I'm of the opinion that if your monitor showing a pure white screen is painful, then either your brightness is too high or you don't have adequate ambient light.
Hmm when I was a kid kid I was only playing on my TV in the living room during the day with natural ambient light :)
Anyway I've never been burned burned by tv or monitor lighting, but I've started to see less well in the dark just a few years after switching to lcds. Being under 30, maybe closer to 25 than 30. To the point that my wife asks me why I keep turning lights on at dusk in rooms where she sees perfectly with what's left of the sunlight.
Even tough LCDs sample and hold (so, no refresh flicker like a CRT) many employ a PWM to modulate the backlight brightness which will cause it to flicker in excess of your refresh rate, with the pattern varying according to the set brightness.
Some PWM flicker might reach a frequency that is low enough to bother you, I've read about people who bought a brand new LCD TV and had to return it due to headaches, supposedly attributed to the rate of flicking by the PWM.
Some monitors are sometimes even reviewed as not employing a PWM thus being easier on the eyes.
You will never visually see flicker on an LCD unless it's malfunctioning or you have activated black frame insertion. But the flicker is still there on PWM equiped ones, only visible with special equipment or slow motion cameras.

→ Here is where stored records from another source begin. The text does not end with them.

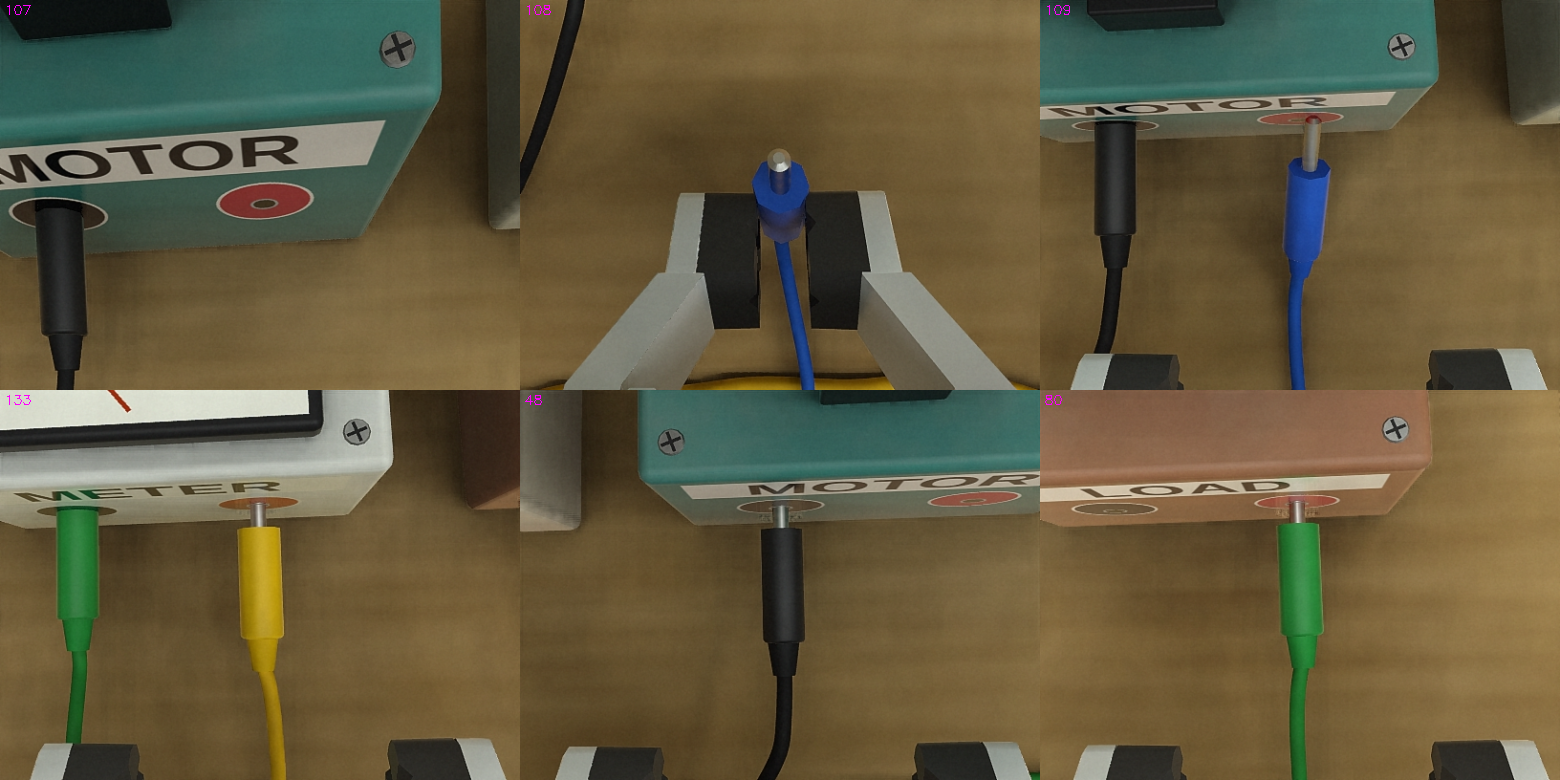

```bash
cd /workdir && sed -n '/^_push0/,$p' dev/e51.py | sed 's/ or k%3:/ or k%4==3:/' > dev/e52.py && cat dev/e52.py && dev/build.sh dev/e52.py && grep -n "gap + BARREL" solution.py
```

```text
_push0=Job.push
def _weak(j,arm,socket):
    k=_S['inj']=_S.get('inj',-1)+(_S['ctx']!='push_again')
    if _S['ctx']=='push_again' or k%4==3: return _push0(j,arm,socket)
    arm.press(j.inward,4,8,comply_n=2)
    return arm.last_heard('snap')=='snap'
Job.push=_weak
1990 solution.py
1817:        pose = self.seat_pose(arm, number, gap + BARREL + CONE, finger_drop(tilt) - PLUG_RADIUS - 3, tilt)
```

The problem them is that your brain might be subconsciously sensitive to some specific flicker patterns, resulting in the aforementioned headaches.
Yes, but some implementations or edge cases (like putting some TVs/monitors in it's max brightness/dynamic mode) can have the PWM frequency drop to as low as 120hz with god knows what duty cycle.
User error, IMO.
I'm of the opinion that if your monitor showing a pure white screen is painful, then either your brightness is too high or you don't have adequate ambient light.